Our bun Dottie has issues!

She's been with us for a few months now, having got her from a home where she was in a tiny hutch (a double with missing ramp, so one level) and obviously neglected.

Since bringing her home, we've have provided her with lots of space, enrichment, quality food, veggies and a friend (after spaying) but she's always been aggressive towards us.

I'm thinking it's part fear due to a lack of interaction prior, and possibly her being territorial over what she now has.

I've mentioned before that she will try to nip me and makes a grunting noise. When I feed her I have to be quick to avoid getting bitten and if I have to pick her up for some reason she will lash out. This evening she also reacted aggressively when I tried to pick up her partner Ziggy.
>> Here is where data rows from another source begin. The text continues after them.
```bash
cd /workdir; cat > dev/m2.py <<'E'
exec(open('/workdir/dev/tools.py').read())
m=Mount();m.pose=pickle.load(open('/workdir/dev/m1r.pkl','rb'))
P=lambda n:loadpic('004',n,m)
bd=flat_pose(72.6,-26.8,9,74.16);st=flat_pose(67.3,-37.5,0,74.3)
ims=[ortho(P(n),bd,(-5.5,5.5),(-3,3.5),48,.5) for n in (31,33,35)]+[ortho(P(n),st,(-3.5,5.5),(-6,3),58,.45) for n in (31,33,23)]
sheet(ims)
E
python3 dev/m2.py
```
Is there anything I can do or is it just her, do you think?

Thanks x
 
Rivergrace was very like Dottie when we first got her. Morningstar too, but not so significantly. Both girls were already spayed when we got them. Both were 3; they're now approximately 4.5 years of age.

Neither girl especially likes being stroked now, neither likes being picked up, but will tolerate it.

However they do approach me without boxing or growling or lunging. I might get to stroke them on very rare occasions, but not for long. River's had the biggest turnaround. She was the most fearful but is now the friendlier of the 2.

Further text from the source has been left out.